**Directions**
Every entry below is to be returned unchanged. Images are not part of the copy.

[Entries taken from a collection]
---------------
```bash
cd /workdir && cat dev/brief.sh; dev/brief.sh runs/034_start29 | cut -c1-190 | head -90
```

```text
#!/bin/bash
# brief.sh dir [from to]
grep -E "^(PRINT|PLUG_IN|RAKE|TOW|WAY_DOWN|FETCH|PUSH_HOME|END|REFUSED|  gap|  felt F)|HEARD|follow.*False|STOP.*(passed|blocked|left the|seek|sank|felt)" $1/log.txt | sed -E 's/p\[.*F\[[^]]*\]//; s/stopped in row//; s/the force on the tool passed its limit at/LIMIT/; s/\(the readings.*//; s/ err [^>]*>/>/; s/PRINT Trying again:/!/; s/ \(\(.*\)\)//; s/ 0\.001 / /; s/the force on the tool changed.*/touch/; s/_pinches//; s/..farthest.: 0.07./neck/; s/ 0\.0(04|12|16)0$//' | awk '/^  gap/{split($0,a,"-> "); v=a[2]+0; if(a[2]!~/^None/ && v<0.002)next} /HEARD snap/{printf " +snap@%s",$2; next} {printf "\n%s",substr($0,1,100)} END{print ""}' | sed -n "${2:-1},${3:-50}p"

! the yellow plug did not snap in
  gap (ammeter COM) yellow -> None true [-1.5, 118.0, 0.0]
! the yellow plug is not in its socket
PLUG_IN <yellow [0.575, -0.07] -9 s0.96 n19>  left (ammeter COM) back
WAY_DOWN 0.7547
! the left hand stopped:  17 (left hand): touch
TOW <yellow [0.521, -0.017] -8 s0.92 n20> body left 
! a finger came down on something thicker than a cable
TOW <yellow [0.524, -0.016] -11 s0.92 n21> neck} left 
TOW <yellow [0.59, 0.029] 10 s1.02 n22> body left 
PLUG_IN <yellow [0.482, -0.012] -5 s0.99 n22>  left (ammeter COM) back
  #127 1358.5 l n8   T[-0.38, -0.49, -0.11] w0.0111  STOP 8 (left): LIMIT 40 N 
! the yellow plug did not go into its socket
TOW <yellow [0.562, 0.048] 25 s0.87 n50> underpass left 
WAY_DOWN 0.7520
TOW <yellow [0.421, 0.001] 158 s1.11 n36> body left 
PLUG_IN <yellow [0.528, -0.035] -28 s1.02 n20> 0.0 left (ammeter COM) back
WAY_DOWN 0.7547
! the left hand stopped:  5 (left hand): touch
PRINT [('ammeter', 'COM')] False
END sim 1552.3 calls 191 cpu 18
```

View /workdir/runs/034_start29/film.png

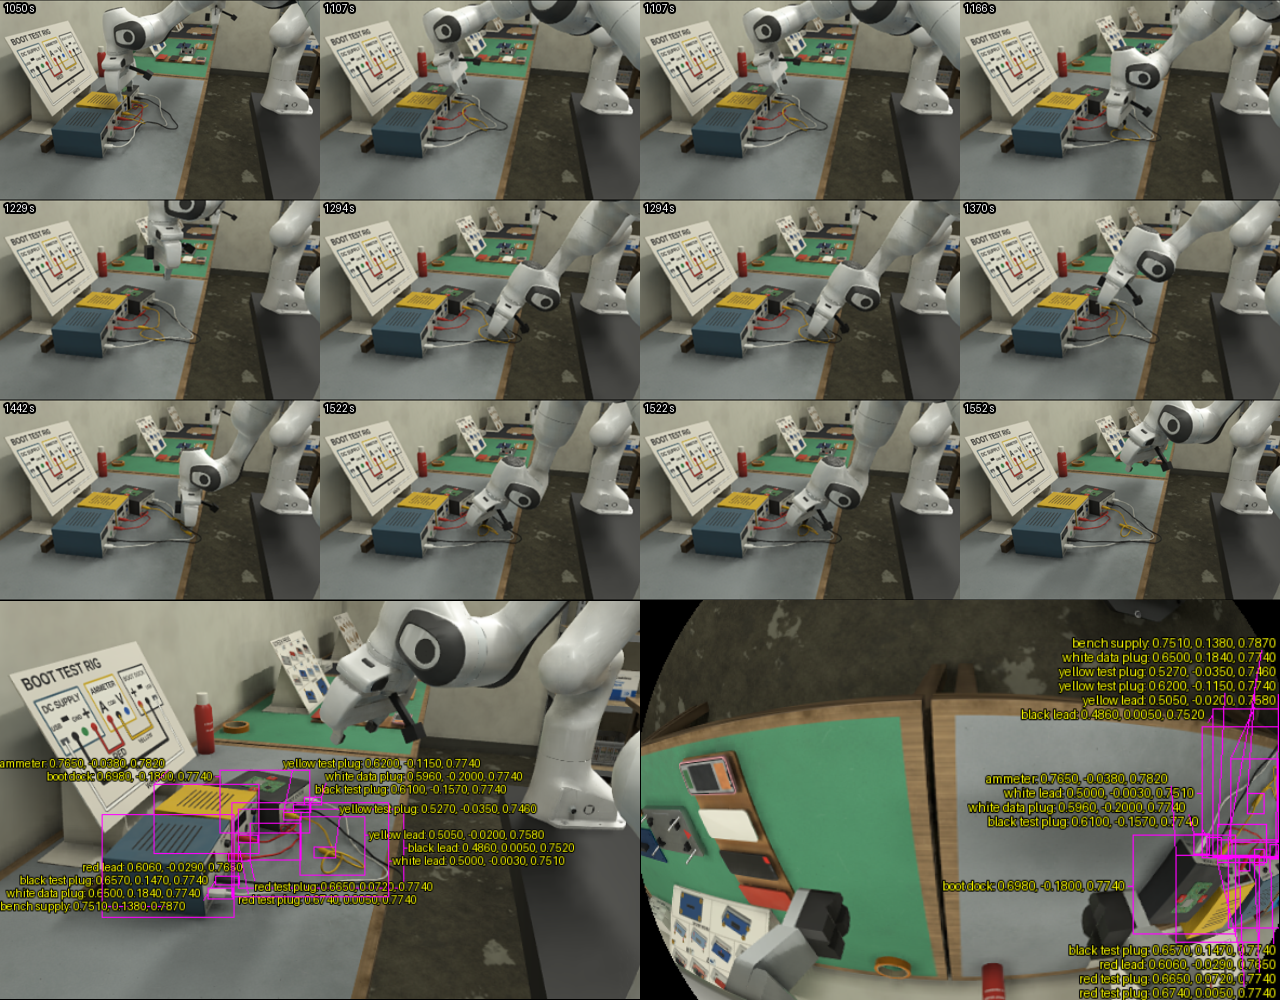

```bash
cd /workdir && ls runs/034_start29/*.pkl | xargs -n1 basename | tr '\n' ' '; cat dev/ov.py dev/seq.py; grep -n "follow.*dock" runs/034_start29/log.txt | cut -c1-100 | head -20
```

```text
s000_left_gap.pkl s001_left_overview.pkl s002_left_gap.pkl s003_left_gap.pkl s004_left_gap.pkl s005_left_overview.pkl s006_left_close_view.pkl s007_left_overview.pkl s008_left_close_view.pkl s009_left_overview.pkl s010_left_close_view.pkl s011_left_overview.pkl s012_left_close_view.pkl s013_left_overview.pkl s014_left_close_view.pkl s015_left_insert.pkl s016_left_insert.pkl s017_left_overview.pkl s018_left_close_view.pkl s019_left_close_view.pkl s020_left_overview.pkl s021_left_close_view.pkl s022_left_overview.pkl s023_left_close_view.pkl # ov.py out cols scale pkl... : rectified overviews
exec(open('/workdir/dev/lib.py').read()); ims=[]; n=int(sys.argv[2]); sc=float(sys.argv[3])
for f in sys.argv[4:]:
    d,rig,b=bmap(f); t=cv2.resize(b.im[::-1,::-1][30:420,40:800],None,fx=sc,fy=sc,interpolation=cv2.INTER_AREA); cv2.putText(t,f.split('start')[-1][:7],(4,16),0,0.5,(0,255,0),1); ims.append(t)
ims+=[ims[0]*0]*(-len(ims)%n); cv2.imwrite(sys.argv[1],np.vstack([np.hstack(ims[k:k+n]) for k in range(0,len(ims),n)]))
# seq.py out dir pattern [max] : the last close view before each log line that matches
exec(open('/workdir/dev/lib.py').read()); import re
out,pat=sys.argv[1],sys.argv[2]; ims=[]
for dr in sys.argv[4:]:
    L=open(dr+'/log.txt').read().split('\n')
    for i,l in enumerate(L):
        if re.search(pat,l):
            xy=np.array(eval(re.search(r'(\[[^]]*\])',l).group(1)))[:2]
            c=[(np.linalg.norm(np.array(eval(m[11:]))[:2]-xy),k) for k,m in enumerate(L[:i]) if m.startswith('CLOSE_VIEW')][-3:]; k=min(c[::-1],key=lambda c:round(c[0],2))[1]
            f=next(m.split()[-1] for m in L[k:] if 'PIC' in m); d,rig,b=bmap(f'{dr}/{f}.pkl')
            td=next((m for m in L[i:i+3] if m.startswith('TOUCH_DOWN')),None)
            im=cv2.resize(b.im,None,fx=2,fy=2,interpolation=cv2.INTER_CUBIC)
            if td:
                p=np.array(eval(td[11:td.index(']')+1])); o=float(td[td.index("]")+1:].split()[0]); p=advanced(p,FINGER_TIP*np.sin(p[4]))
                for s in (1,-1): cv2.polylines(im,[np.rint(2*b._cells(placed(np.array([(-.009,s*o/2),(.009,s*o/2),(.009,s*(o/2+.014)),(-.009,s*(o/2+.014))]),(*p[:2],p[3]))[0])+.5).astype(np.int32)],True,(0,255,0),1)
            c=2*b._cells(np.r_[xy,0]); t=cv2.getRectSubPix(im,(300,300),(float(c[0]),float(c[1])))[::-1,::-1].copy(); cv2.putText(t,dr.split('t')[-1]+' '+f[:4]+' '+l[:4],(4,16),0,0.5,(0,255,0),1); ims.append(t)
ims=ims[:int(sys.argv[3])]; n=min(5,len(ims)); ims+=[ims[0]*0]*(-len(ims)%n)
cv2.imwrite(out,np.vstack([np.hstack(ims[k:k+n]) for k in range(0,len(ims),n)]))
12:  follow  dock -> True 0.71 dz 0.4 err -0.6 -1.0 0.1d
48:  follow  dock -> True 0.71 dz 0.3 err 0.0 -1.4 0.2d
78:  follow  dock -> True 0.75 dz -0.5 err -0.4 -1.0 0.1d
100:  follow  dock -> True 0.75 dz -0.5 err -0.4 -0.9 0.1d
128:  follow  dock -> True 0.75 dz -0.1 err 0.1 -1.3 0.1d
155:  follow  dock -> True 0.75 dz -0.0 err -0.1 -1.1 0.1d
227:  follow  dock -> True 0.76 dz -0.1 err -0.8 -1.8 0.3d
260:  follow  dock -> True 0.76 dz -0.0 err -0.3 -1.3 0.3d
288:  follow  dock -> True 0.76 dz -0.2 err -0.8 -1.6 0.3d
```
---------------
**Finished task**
```bash
cd /workdir && cat dev/brief.sh; dev/brief.sh runs/034_start29 | cut -c1-190 | head -90
```

```text
#!/bin/bash
# brief.sh dir [from to]
grep -E "^(PRINT|PLUG_IN|RAKE|TOW|WAY_DOWN|FETCH|PUSH_HOME|END|REFUSED|  gap|  felt F)|HEARD|follow.*False|STOP.*(passed|blocked|left the|seek|sank|felt)" $1/log.txt | sed -E 's/p\[.*F\[[^]]*\]//; s/stopped in row//; s/the force on the tool passed its limit at/LIMIT/; s/\(the readings.*//; s/ err [^>]*>/>/; s/PRINT Trying again:/!/; s/ \(\(.*\)\)//; s/ 0\.001 / /; s/the force on the tool changed.*/touch/; s/_pinches//; s/..farthest.: 0.07./neck/; s/ 0\.0(04|12|16)0$//' | awk '/^  gap/{split($0,a,"-> "); v=a[2]+0; if(a[2]!~/^None/ && v<0.002)next} /HEARD snap/{printf " +snap@%s",$2; next} {printf "\n%s",substr($0,1,100)} END{print ""}' | sed -n "${2:-1},${3:-50}p"

! the yellow plug did not snap in
  gap (ammeter COM) yellow -> None true [-1.5, 118.0, 0.0]
! the yellow plug is not in its socket
PLUG_IN <yellow [0.575, -0.07] -9 s0.96 n19>  left (ammeter COM) back
WAY_DOWN 0.7547
! the left hand stopped:  17 (left hand): touch
TOW <yellow [0.521, -0.017] -8 s0.92 n20> body left 
! a finger came down on something thicker than a cable
TOW <yellow [0.524, -0.016] -11 s0.92 n21> neck} left 
TOW <yellow [0.59, 0.029] 10 s1.02 n22> body left 
PLUG_IN <yellow [0.482, -0.012] -5 s0.99 n22>  left (ammeter COM) back
  #127 1358.5 l n8   T[-0.38, -0.49, -0.11] w0.0111  STOP 8 (left): LIMIT 40 N 
! the yellow plug did not go into its socket
TOW <yellow [0.562, 0.048] 25 s0.87 n50> underpass left 
WAY_DOWN 0.7520
TOW <yellow [0.421, 0.001] 158 s1.11 n36> body left 
PLUG_IN <yellow [0.528, -0.035] -28 s1.02 n20> 0.0 left (ammeter COM) back
WAY_DOWN 0.7547
! the left hand stopped:  5 (left hand): touch
PRINT [('ammeter', 'COM')] False
END sim 1552.3 calls 191 cpu 18
```

View /workdir/runs/034_start29/film.png


```bash
cd /workdir && ls runs/034_start29/*.pkl | xargs -n1 basename | tr '\n' ' '; cat dev/ov.py dev/seq.py; grep -n "follow.*dock" runs/034_start29/log.txt | cut -c1-100 | head -20
```

```text
s000_left_gap.pkl s001_left_overview.pkl s002_left_gap.pkl s003_left_gap.pkl s004_left_gap.pkl s005_left_overview.pkl s006_left_close_view.pkl s007_left_overview.pkl s008_left_close_view.pkl s009_left_overview.pkl s010_left_close_view.pkl s011_left_overview.pkl s012_left_close_view.pkl s013_left_overview.pkl s014_left_close_view.pkl s015_left_insert.pkl s016_left_insert.pkl s017_left_overview.pkl s018_left_close_view.pkl s019_left_close_view.pkl s020_left_overview.pkl s021_left_close_view.pkl s022_left_overview.pkl s023_left_close_view.pkl # ov.py out cols scale pkl... : rectified overviews
exec(open('/workdir/dev/lib.py').read()); ims=[]; n=int(sys.argv[2]); sc=float(sys.argv[3])
for f in sys.argv[4:]:
    d,rig,b=bmap(f); t=cv2.resize(b.im[::-1,::-1][30:420,40:800],None,fx=sc,fy=sc,interpolation=cv2.INTER_AREA); cv2.putText(t,f.split('start')[-1][:7],(4,16),0,0.5,(0,255,0),1); ims.append(t)
ims+=[ims[0]*0]*(-len(ims)%n); cv2.imwrite(sys.argv[1],np.vstack([np.hstack(ims[k:k+n]) for k in range(0,len(ims),n)]))
# seq.py out dir pattern [max] : the last close view before each log line that matches
exec(open('/workdir/dev/lib.py').read()); import re
out,pat=sys.argv[1],sys.argv[2]; ims=[]
for dr in sys.argv[4:]:
    L=open(dr+'/log.txt').read().split('\n')
    for i,l in enumerate(L):
        if re.search(pat,l):
            xy=np.array(eval(re.search(r'(\[[^]]*\])',l).group(1)))[:2]
            c=[(np.linalg.norm(np.array(eval(m[11:]))[:2]-xy),k) for k,m in enumerate(L[:i]) if m.startswith('CLOSE_VIEW')][-3:]; k=min(c[::-1],key=lambda c:round(c[0],2))[1]
            f=next(m.split()[-1] for m in L[k:] if 'PIC' in m); d,rig,b=bmap(f'{dr}/{f}.pkl')
            td=next((m for m in L[i:i+3] if m.startswith('TOUCH_DOWN')),None)
            im=cv2.resize(b.im,None,fx=2,fy=2,interpolation=cv2.INTER_CUBIC)
            if td:
                p=np.array(eval(td[11:td.index(']')+1])); o=float(td[td.index("]")+1:].split()[0]); p=advanced(p,FINGER_TIP*np.sin(p[4]))
                for s in (1,-1): cv2.polylines(im,[np.rint(2*b._cells(placed(np.array([(-.009,s*o/2),(.009,s*o/2),(.009,s*(o/2+.014)),(-.009,s*(o/2+.014))]),(*p[:2],p[3]))[0])+.5).astype(np.int32)],True,(0,255,0),1)
            c=2*b._cells(np.r_[xy,0]); t=cv2.getRectSubPix(im,(300,300),(float(c[0]),float(c[1])))[::-1,::-1].copy(); cv2.putText(t,dr.split('t')[-1]+' '+f[:4]+' '+l[:4],(4,16),0,0.5,(0,255,0),1); ims.append(t)
ims=ims[:int(sys.argv[3])]; n=min(5,len(ims)); ims+=[ims[0]*0]*(-len(ims)%n)
cv2.imwrite(out,np.vstack([np.hstack(ims[k:k+n]) for k in range(0,len(ims),n)]))
12:  follow  dock -> True 0.71 dz 0.4 err -0.6 -1.0 0.1d
48:  follow  dock -> True 0.71 dz 0.3 err 0.0 -1.4 0.2d
78:  follow  dock -> True 0.75 dz -0.5 err -0.4 -1.0 0.1d
100:  follow  dock -> True 0.75 dz -0.5 err -0.4 -0.9 0.1d
128:  follow  dock -> True 0.75 dz -0.1 err 0.1 -1.3 0.1d
155:  follow  dock -> True 0.75 dz -0.0 err -0.1 -1.1 0.1d
227:  follow  dock -> True 0.76 dz -0.1 err -0.8 -1.8 0.3d
260:  follow  dock -> True 0.76 dz -0.0 err -0.3 -1.3 0.3d
288:  follow  dock -> True 0.76 dz -0.2 err -0.8 -1.6 0.3d
```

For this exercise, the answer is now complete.